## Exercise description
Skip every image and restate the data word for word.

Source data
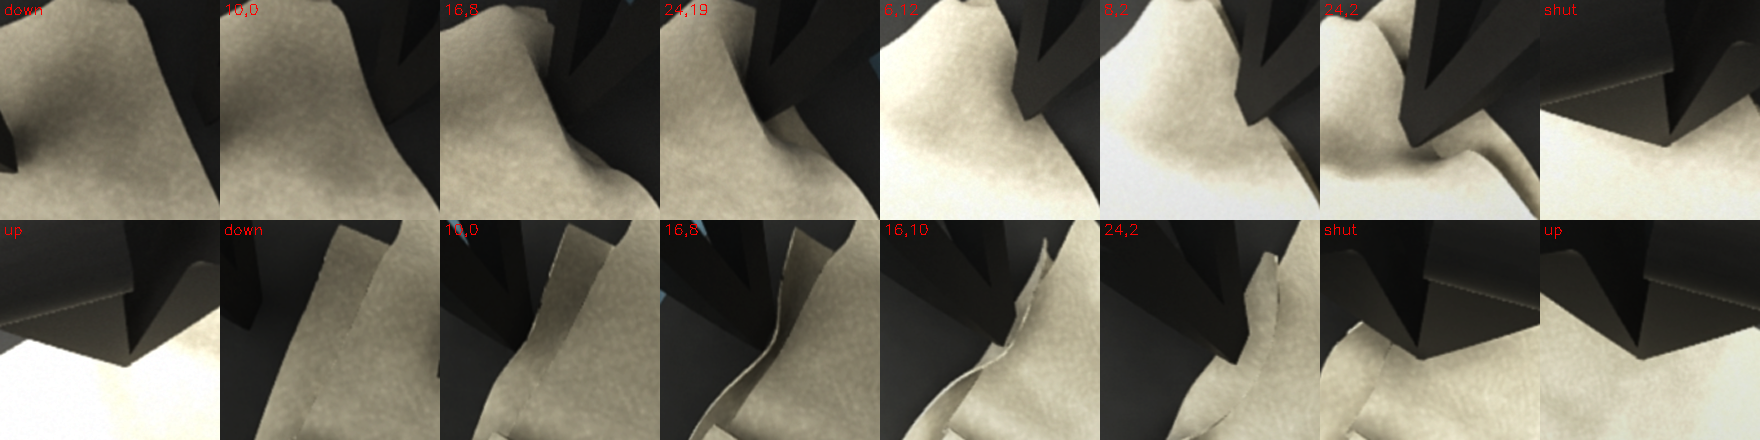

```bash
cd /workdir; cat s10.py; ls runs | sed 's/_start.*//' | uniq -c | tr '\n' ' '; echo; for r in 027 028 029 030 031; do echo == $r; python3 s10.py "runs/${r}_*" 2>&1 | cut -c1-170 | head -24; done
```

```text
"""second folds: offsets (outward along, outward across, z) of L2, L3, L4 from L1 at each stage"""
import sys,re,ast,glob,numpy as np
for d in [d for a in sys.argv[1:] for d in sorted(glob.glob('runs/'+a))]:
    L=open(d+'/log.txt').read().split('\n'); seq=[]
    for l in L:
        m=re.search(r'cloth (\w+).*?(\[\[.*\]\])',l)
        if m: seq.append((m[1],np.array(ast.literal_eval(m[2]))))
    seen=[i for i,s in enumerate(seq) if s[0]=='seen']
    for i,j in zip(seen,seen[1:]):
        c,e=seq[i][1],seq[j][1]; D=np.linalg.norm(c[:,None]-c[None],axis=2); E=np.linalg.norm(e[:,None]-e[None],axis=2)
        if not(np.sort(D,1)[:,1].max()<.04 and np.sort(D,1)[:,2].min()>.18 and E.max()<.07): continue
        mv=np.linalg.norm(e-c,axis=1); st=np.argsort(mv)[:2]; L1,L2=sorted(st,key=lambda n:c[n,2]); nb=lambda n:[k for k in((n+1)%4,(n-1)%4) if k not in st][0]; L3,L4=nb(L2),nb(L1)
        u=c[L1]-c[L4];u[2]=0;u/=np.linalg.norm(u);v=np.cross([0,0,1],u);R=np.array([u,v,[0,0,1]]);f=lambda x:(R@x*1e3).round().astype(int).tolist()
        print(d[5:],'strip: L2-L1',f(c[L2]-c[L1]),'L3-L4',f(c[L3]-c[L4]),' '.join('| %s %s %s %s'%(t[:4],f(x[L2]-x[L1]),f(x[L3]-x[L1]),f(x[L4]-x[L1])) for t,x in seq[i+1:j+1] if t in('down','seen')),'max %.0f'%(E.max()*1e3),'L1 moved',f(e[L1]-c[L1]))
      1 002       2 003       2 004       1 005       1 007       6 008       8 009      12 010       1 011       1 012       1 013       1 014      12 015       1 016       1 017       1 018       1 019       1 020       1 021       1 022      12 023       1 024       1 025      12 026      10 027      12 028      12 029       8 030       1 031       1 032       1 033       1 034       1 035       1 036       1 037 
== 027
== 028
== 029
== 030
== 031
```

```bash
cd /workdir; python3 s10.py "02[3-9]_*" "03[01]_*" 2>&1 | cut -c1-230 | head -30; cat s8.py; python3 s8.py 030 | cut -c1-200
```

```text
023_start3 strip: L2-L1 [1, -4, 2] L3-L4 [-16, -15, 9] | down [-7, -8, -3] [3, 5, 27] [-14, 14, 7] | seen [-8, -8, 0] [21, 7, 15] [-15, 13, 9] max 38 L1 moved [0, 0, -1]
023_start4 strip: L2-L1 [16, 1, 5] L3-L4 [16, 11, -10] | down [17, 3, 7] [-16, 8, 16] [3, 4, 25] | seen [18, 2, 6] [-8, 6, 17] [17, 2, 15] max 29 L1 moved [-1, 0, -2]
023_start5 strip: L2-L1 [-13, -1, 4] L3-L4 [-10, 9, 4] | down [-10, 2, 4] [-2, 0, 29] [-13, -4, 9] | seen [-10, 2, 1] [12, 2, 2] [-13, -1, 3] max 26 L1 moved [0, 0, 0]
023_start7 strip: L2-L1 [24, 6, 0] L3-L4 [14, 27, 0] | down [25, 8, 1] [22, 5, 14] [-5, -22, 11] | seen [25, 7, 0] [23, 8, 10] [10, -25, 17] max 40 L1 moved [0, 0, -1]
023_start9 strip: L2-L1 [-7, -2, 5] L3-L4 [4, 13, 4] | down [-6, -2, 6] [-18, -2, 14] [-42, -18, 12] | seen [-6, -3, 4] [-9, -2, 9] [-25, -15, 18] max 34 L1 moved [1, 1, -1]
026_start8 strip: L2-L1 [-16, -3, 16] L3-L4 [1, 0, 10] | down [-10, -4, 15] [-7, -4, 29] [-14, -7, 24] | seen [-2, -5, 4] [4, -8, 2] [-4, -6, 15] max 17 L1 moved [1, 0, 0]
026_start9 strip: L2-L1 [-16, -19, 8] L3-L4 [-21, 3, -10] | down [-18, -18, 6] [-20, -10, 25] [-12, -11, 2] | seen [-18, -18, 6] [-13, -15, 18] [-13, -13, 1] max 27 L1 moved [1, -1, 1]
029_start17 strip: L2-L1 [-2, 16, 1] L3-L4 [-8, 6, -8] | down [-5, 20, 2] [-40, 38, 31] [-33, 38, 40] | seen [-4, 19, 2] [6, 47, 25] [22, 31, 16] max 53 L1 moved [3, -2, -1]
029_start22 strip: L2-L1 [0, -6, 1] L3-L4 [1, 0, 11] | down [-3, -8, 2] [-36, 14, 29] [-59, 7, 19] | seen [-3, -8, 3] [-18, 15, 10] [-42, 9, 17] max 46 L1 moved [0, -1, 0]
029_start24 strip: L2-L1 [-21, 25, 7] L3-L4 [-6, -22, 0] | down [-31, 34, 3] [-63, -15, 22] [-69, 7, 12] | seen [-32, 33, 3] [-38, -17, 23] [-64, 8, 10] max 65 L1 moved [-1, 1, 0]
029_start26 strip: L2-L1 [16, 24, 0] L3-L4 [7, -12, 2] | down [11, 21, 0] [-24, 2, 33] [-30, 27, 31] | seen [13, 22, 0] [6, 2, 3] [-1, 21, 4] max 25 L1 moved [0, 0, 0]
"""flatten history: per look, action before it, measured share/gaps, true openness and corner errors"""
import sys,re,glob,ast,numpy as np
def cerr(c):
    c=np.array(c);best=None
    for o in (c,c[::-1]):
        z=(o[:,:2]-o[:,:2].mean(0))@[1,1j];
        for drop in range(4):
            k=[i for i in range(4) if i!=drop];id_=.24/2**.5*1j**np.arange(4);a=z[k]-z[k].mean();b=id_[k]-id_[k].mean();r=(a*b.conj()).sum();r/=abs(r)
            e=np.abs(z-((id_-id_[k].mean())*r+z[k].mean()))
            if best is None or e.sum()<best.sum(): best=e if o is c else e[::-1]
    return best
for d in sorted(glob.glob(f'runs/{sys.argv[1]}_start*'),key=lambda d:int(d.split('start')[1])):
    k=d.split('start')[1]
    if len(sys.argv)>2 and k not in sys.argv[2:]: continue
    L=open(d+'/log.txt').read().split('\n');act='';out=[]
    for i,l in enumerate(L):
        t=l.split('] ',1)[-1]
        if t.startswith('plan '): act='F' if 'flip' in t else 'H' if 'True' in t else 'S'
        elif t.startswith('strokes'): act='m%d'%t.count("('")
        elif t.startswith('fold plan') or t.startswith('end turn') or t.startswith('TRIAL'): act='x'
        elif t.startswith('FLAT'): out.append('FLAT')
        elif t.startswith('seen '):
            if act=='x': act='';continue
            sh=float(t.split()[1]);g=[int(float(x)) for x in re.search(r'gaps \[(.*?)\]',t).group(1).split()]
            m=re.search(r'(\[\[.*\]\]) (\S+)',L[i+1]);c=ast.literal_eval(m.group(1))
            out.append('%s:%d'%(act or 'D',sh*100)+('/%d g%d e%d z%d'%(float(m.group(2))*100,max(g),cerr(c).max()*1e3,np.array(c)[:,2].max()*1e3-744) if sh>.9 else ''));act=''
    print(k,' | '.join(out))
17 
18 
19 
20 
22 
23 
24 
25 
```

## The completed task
```bash
cd /workdir; cat s10.py; ls runs | sed 's/_start.*//' | uniq -c | tr '\n' ' '; echo; for r in 027 028 029 030 031; do echo == $r; python3 s10.py "runs/${r}_*" 2>&1 | cut -c1-170 | head -24; done
```

```text
"""second folds: offsets (outward along, outward across, z) of L2, L3, L4 from L1 at each stage"""
import sys,re,ast,glob,numpy as np
for d in [d for a in sys.argv[1:] for d in sorted(glob.glob('runs/'+a))]:
    L=open(d+'/log.txt').read().split('\n'); seq=[]
    for l in L:
        m=re.search(r'cloth (\w+).*?(\[\[.*\]\])',l)
        if m: seq.append((m[1],np.array(ast.literal_eval(m[2]))))
    seen=[i for i,s in enumerate(seq) if s[0]=='seen']
    for i,j in zip(seen,seen[1:]):
        c,e=seq[i][1],seq[j][1]; D=np.linalg.norm(c[:,None]-c[None],axis=2); E=np.linalg.norm(e[:,None]-e[None],axis=2)
        if not(np.sort(D,1)[:,1].max()<.04 and np.sort(D,1)[:,2].min()>.18 and E.max()<.07): continue
        mv=np.linalg.norm(e-c,axis=1); st=np.argsort(mv)[:2]; L1,L2=sorted(st,key=lambda n:c[n,2]); nb=lambda n:[k for k in((n+1)%4,(n-1)%4) if k not in st][0]; L3,L4=nb(L2),nb(L1)
        u=c[L1]-c[L4];u[2]=0;u/=np.linalg.norm(u);v=np.cross([0,0,1],u);R=np.array([u,v,[0,0,1]]);f=lambda x:(R@x*1e3).round().astype(int).tolist()
        print(d[5:],'strip: L2-L1',f(c[L2]-c[L1]),'L3-L4',f(c[L3]-c[L4]),' '.join('| %s %s %s %s'%(t[:4],f(x[L2]-x[L1]),f(x[L3]-x[L1]),f(x[L4]-x[L1])) for t,x in seq[i+1:j+1] if t in('down','seen')),'max %.0f'%(E.max()*1e3),'L1 moved',f(e[L1]-c[L1]))
      1 002       2 003       2 004       1 005       1 007       6 008       8 009      12 010       1 011       1 012       1 013       1 014      12 015       1 016       1 017       1 018       1 019       1 020       1 021       1 022      12 023       1 024       1 025      12 026      10 027      12 028      12 029       8 030       1 031       1 032       1 033       1 034       1 035       1 036       1 037 
== 027
== 028
== 029
== 030
== 031
```

```bash
cd /workdir; python3 s10.py "02[3-9]_*" "03[01]_*" 2>&1 | cut -c1-230 | head -30; cat s8.py; python3 s8.py 030 | cut -c1-200
```

```text
023_start3 strip: L2-L1 [1, -4, 2] L3-L4 [-16, -15, 9] | down [-7, -8, -3] [3, 5, 27] [-14, 14, 7] | seen [-8, -8, 0] [21, 7, 15] [-15, 13, 9] max 38 L1 moved [0, 0, -1]
023_start4 strip: L2-L1 [16, 1, 5] L3-L4 [16, 11, -10] | down [17, 3, 7] [-16, 8, 16] [3, 4, 25] | seen [18, 2, 6] [-8, 6, 17] [17, 2, 15] max 29 L1 moved [-1, 0, -2]
023_start5 strip: L2-L1 [-13, -1, 4] L3-L4 [-10, 9, 4] | down [-10, 2, 4] [-2, 0, 29] [-13, -4, 9] | seen [-10, 2, 1] [12, 2, 2] [-13, -1, 3] max 26 L1 moved [0, 0, 0]
023_start7 strip: L2-L1 [24, 6, 0] L3-L4 [14, 27, 0] | down [25, 8, 1] [22, 5, 14] [-5, -22, 11] | seen [25, 7, 0] [23, 8, 10] [10, -25, 17] max 40 L1 moved [0, 0, -1]
023_start9 strip: L2-L1 [-7, -2, 5] L3-L4 [4, 13, 4] | down [-6, -2, 6] [-18, -2, 14] [-42, -18, 12] | seen [-6, -3, 4] [-9, -2, 9] [-25, -15, 18] max 34 L1 moved [1, 1, -1]
026_start8 strip: L2-L1 [-16, -3, 16] L3-L4 [1, 0, 10] | down [-10, -4, 15] [-7, -4, 29] [-14, -7, 24] | seen [-2, -5, 4] [4, -8, 2] [-4, -6, 15] max 17 L1 moved [1, 0, 0]
026_start9 strip: L2-L1 [-16, -19, 8] L3-L4 [-21, 3, -10] | down [-18, -18, 6] [-20, -10, 25] [-12, -11, 2] | seen [-18, -18, 6] [-13, -15, 18] [-13, -13, 1] max 27 L1 moved [1, -1, 1]
029_start17 strip: L2-L1 [-2, 16, 1] L3-L4 [-8, 6, -8] | down [-5, 20, 2] [-40, 38, 31] [-33, 38, 40] | seen [-4, 19, 2] [6, 47, 25] [22, 31, 16] max 53 L1 moved [3, -2, -1]
029_start22 strip: L2-L1 [0, -6, 1] L3-L4 [1, 0, 11] | down [-3, -8, 2] [-36, 14, 29] [-59, 7, 19] | seen [-3, -8, 3] [-18, 15, 10] [-42, 9, 17] max 46 L1 moved [0, -1, 0]
029_start24 strip: L2-L1 [-21, 25, 7] L3-L4 [-6, -22, 0] | down [-31, 34, 3] [-63, -15, 22] [-69, 7, 12] | seen [-32, 33, 3] [-38, -17, 23] [-64, 8, 10] max 65 L1 moved [-1, 1, 0]
029_start26 strip: L2-L1 [16, 24, 0] L3-L4 [7, -12, 2] | down [11, 21, 0] [-24, 2, 33] [-30, 27, 31] | seen [13, 22, 0] [6, 2, 3] [-1, 21, 4] max 25 L1 moved [0, 0, 0]
"""flatten history: per look, action before it, measured share/gaps, true openness and corner errors"""
import sys,re,glob,ast,numpy as np
def cerr(c):
    c=np.array(c);best=None
    for o in (c,c[::-1]):
        z=(o[:,:2]-o[:,:2].mean(0))@[1,1j];
        for drop in range(4):
            k=[i for i in range(4) if i!=drop];id_=.24/2**.5*1j**np.arange(4);a=z[k]-z[k].mean();b=id_[k]-id_[k].mean();r=(a*b.conj()).sum();r/=abs(r)
            e=np.abs(z-((id_-id_[k].mean())*r+z[k].mean()))
            if best is None or e.sum()<best.sum(): best=e if o is c else e[::-1]
    return best
for d in sorted(glob.glob(f'runs/{sys.argv[1]}_start*'),key=lambda d:int(d.split('start')[1])):
    k=d.split('start')[1]
    if len(sys.argv)>2 and k not in sys.argv[2:]: continue
    L=open(d+'/log.txt').read().split('\n');act='';out=[]
    for i,l in enumerate(L):
        t=l.split('] ',1)[-1]
        if t.startswith('plan '): act='F' if 'flip' in t else 'H' if 'True' in t else 'S'
        elif t.startswith('strokes'): act='m%d'%t.count("('")
        elif t.startswith('fold plan') or t.startswith('end turn') or t.startswith('TRIAL'): act='x'
        elif t.startswith('FLAT'): out.append('FLAT')
        elif t.startswith('seen '):
            if act=='x': act='';continue
            sh=float(t.split()[1]);g=[int(float(x)) for x in re.search(r'gaps \[(.*?)\]',t).group(1).split()]
            m=re.search(r'(\[\[.*\]\]) (\S+)',L[i+1]);c=ast.literal_eval(m.group(1))
            out.append('%s:%d'%(act or 'D',sh*100)+('/%d g%d e%d z%d'%(float(m.group(2))*100,max(g),cerr(c).max()*1e3,np.array(c)[:,2].max()*1e3-744) if sh>.9 else ''));act=''
    print(k,' | '.join(out))
17 
18 
19 
20 
22 
23 
24 
25 
```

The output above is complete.